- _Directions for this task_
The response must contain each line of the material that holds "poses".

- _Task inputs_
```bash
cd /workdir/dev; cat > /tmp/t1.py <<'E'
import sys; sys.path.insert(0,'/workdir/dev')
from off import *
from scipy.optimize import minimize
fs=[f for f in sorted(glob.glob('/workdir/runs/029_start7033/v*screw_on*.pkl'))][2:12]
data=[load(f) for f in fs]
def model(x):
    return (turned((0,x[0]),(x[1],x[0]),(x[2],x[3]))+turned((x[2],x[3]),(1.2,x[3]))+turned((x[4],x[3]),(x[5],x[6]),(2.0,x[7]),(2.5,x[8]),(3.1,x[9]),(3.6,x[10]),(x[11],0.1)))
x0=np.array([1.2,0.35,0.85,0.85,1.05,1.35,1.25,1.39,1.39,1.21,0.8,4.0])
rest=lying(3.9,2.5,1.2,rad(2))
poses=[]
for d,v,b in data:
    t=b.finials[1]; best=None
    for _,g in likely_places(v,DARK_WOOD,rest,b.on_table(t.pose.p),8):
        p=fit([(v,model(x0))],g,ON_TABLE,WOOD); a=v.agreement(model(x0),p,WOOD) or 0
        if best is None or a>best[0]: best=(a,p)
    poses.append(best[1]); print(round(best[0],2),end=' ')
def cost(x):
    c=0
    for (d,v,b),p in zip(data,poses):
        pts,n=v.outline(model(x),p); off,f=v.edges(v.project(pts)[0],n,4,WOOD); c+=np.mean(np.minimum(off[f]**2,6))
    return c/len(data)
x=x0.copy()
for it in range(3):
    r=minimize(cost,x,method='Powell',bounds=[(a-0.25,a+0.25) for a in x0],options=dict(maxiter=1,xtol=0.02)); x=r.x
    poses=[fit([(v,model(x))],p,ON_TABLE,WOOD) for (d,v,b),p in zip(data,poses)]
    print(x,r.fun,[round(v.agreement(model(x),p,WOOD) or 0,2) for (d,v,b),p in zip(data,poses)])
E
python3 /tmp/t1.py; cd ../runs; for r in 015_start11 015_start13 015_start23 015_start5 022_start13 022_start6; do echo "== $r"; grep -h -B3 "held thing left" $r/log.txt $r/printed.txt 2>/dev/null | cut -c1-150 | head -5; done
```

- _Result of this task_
poses=[]
    poses.append(best[1]); print(round(best[0],2),end=' ')
    for (d,v,b),p in zip(data,poses):
    poses=[fit([(v,model(x))],p,ON_TABLE,WOOD) for (d,v,b),p in zip(data,poses)]
    print(x,r.fun,[round(v.agreement(model(x),p,WOOD) or 0,2) for (d,v,b),p in zip(data,poses)])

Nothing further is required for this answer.